だが、松樹はすぐに分かったらしい。最中を箱に戻して彼女は頷いた。
「喰屋の最中だわ」
「くいや?」
「これ、漢字なの。口へんに食べる、屋台の屋で、喰屋。銀座にある高級和菓子のお店で、予約しないと買えない最中なのよ。それも一人一箱まで。ちょうど明日寄ろうと思ってたのよね」
「はあ」
杉元はもう一度最中を出してその焼印をよく見てみた。そう言われてみると、確かに中国の金文のような書体で喰屋と書かれているのが分かる。
「ちょっと失礼します」
杉元はその場で三國に連絡をとって松樹の話を伝えた。聞き込みを済ませたら合流しようという話になり、通話を切る。
「ところで、和洋菓子本舗には行ったの?」
「ええ。ですが、どなたも被害者のことは覚えていなかったようですね。でも、今のは大きな手がかりになりましたので、身元が分かるのも時間の問題でしょう」
すると、松樹が自分に対して訝しげな視線を向けていることに気づいた。
「さっきから気になってたんだけど、どうして他人事みたいな口調なわけ? 気のせい? 全部もう一人の刑事さんに任せてるみたいだけど。助手なの? 見習いとか?」
そう映ってしまったのも仕方ない。自分自身がそうなのだから、気づかれるのも当然だと杉元は自嘲しながら笑った。

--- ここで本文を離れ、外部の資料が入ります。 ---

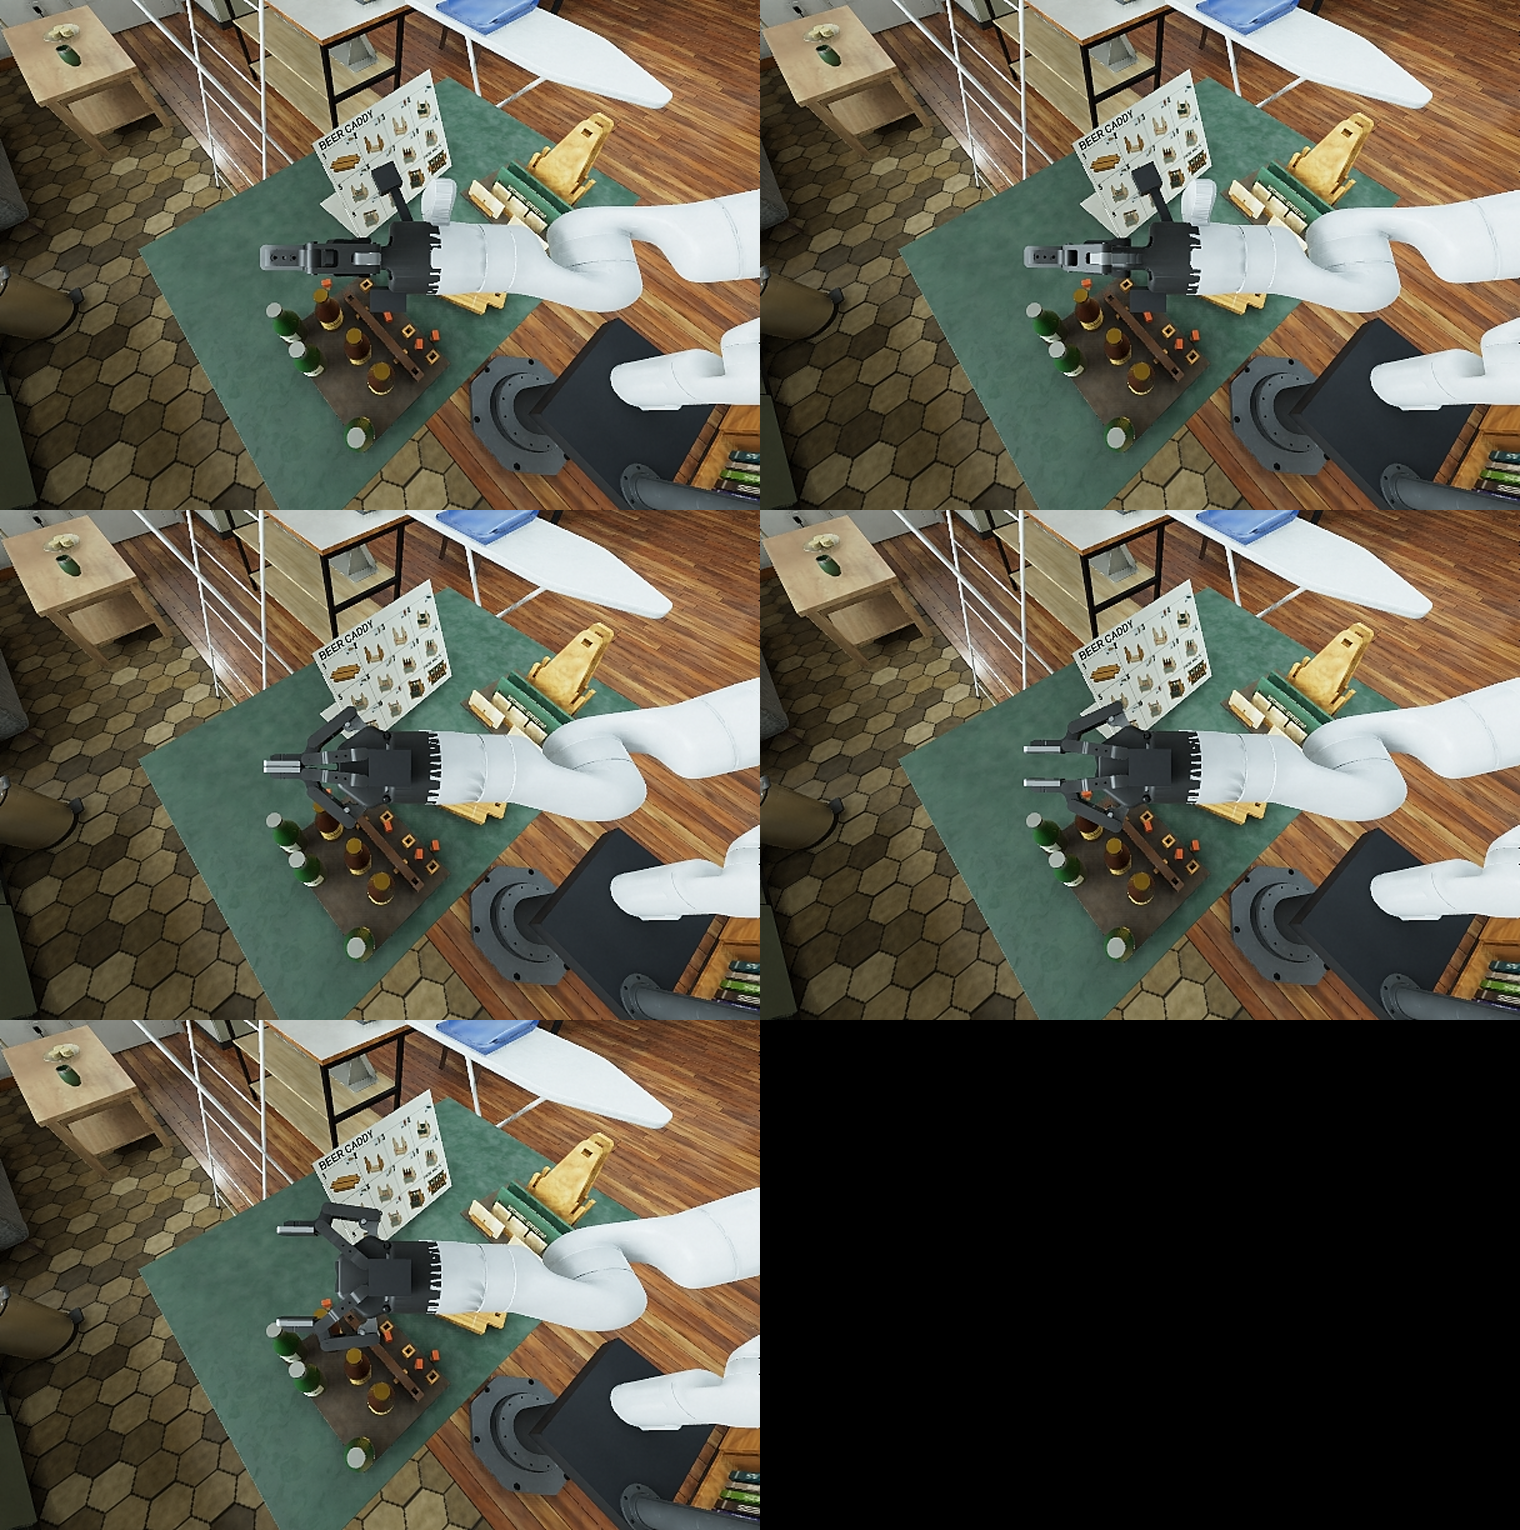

「まあ、そのようなものです。立場的にはお手伝いになるでしょうか。事件も多いですし、人手のやりくりも大変なのです」
「へえ。警察も大変なのね。じゃあ、あんたはサポート役ってこと?」
「まあ、そのようなものです。警察も色々ありますので」
「色々って何? 最近、このあたりで事件でも起きてるの? これ以外に」
松樹が紙袋を指さす。どうやら煙に巻くことはできなかったようだ。
「その通りです。テレビのニュースでも少し報道されましたが、最近、この界隈で事件が多発してまして……それで人手が足りず、僕が応援に来ているという訳なのです。捜査を指揮しているのは三國でして、逐一連絡しているという─そのような状態でした。なので、そういう言い回しになってしまったのです」
「へー、事件ねえ」
少し興味が出てきたのだろう、松樹が何か質問しようと口を開きかけたところに─店員が料理を持って現れた。彼女はコーヒーを杉元の前に、いちご大福と抹茶、それにあんみつを松樹の前に置いて去っていく。
「……!」
予期せぬタイミングで来てしまい、杉元は思わず息を呑んでしまった。
視線を逸らそうとしたが、時すでに遅し。いや、理性ではそうしようとしていたのを本能が押し止めてしまったのだ。